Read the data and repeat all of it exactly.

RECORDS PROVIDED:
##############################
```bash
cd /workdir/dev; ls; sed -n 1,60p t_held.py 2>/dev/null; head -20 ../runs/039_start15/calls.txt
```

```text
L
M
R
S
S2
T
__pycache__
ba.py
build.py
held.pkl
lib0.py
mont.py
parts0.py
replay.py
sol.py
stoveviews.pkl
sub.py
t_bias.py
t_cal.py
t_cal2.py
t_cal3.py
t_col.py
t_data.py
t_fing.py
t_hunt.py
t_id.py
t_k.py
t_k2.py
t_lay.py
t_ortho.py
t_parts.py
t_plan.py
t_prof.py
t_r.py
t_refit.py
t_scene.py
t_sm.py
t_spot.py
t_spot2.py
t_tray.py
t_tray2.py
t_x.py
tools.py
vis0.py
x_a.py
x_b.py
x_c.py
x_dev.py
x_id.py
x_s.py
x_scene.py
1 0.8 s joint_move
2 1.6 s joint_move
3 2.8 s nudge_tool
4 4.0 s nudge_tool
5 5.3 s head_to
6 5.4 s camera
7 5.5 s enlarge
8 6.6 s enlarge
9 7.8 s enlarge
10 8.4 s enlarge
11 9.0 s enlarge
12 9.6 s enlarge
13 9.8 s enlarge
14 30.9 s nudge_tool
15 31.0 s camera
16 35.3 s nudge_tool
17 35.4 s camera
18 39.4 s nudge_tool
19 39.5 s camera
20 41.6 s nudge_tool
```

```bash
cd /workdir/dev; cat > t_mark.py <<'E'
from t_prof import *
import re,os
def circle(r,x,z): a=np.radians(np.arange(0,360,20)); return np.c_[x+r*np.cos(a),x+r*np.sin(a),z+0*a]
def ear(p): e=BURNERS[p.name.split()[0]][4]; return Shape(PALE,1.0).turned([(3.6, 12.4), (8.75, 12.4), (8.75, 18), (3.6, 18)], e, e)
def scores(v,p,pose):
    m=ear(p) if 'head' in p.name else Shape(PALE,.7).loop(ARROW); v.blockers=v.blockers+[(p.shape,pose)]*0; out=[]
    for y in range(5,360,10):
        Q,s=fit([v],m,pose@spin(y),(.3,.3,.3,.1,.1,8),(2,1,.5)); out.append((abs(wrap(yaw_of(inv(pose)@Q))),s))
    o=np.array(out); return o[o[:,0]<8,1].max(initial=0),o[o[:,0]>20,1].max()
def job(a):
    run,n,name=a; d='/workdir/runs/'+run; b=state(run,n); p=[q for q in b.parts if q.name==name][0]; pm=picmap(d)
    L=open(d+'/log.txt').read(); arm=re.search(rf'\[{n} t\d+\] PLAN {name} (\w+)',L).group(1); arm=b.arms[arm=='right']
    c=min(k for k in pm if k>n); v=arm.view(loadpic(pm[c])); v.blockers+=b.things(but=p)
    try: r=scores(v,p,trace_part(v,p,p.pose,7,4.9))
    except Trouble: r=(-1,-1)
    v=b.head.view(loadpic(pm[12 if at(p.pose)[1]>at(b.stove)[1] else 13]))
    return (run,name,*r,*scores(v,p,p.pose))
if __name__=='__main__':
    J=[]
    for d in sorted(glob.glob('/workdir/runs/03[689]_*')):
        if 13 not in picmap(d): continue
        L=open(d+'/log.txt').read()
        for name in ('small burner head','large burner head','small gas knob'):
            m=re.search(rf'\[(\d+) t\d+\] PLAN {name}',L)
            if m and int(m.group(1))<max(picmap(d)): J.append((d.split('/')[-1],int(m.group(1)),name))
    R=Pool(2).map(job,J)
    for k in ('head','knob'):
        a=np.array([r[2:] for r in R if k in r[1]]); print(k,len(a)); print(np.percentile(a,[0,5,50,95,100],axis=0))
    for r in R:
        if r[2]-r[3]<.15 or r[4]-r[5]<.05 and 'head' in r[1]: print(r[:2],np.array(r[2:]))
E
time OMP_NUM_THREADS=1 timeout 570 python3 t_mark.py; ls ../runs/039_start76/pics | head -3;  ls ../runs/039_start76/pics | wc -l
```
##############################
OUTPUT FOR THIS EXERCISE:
```bash
cd /workdir/dev; ls; sed -n 1,60p t_held.py 2>/dev/null; head -20 ../runs/039_start15/calls.txt
```

```text
L
M
R
S
S2
T
__pycache__
ba.py
build.py
held.pkl
lib0.py
mont.py
parts0.py
replay.py
sol.py
stoveviews.pkl
sub.py
t_bias.py
t_cal.py
t_cal2.py
t_cal3.py
t_col.py
t_data.py
t_fing.py
t_hunt.py
t_id.py
t_k.py
t_k2.py
t_lay.py
t_ortho.py
t_parts.py
t_plan.py
t_prof.py
t_r.py
t_refit.py
t_scene.py
t_sm.py
t_spot.py
t_spot2.py
t_tray.py
t_tray2.py
t_x.py
tools.py
vis0.py
x_a.py
x_b.py
x_c.py
x_dev.py
x_id.py
x_s.py
x_scene.py
1 0.8 s joint_move
2 1.6 s joint_move
3 2.8 s nudge_tool
4 4.0 s nudge_tool
5 5.3 s head_to
6 5.4 s camera
7 5.5 s enlarge
8 6.6 s enlarge
9 7.8 s enlarge
10 8.4 s enlarge
11 9.0 s enlarge
12 9.6 s enlarge
13 9.8 s enlarge
14 30.9 s nudge_tool
15 31.0 s camera
16 35.3 s nudge_tool
17 35.4 s camera
18 39.4 s nudge_tool
19 39.5 s camera
20 41.6 s nudge_tool
```

```bash
cd /workdir/dev; cat > t_mark.py <<'E'
from t_prof import *
import re,os
def circle(r,x,z): a=np.radians(np.arange(0,360,20)); return np.c_[x+r*np.cos(a),x+r*np.sin(a),z+0*a]
def ear(p): e=BURNERS[p.name.split()[0]][4]; return Shape(PALE,1.0).turned([(3.6, 12.4), (8.75, 12.4), (8.75, 18), (3.6, 18)], e, e)
def scores(v,p,pose):
    m=ear(p) if 'head' in p.name else Shape(PALE,.7).loop(ARROW); v.blockers=v.blockers+[(p.shape,pose)]*0; out=[]
    for y in range(5,360,10):
        Q,s=fit([v],m,pose@spin(y),(.3,.3,.3,.1,.1,8),(2,1,.5)); out.append((abs(wrap(yaw_of(inv(pose)@Q))),s))
    o=np.array(out); return o[o[:,0]<8,1].max(initial=0),o[o[:,0]>20,1].max()
def job(a):
    run,n,name=a; d='/workdir/runs/'+run; b=state(run,n); p=[q for q in b.parts if q.name==name][0]; pm=picmap(d)
    L=open(d+'/log.txt').read(); arm=re.search(rf'\[{n} t\d+\] PLAN {name} (\w+)',L).group(1); arm=b.arms[arm=='right']
    c=min(k for k in pm if k>n); v=arm.view(loadpic(pm[c])); v.blockers+=b.things(but=p)
    try: r=scores(v,p,trace_part(v,p,p.pose,7,4.9))
    except Trouble: r=(-1,-1)
    v=b.head.view(loadpic(pm[12 if at(p.pose)[1]>at(b.stove)[1] else 13]))
    return (run,name,*r,*scores(v,p,p.pose))
if __name__=='__main__':
    J=[]
    for d in sorted(glob.glob('/workdir/runs/03[689]_*')):
        if 13 not in picmap(d): continue
        L=open(d+'/log.txt').read()
        for name in ('small burner head','large burner head','small gas knob'):
            m=re.search(rf'\[(\d+) t\d+\] PLAN {name}',L)
            if m and int(m.group(1))<max(picmap(d)): J.append((d.split('/')[-1],int(m.group(1)),name))
    R=Pool(2).map(job,J)
    for k in ('head','knob'):
        a=np.array([r[2:] for r in R if k in r[1]]); print(k,len(a)); print(np.percentile(a,[0,5,50,95,100],axis=0))
    for r in R:
        if r[2]-r[3]<.15 or r[4]-r[5]<.05 and 'head' in r[1]: print(r[:2],np.array(r[2:]))
E
time OMP_NUM_THREADS=1 timeout 570 python3 t_mark.py; ls ../runs/039_start76/pics | head -3;  ls ../runs/039_start76/pics | wc -l
```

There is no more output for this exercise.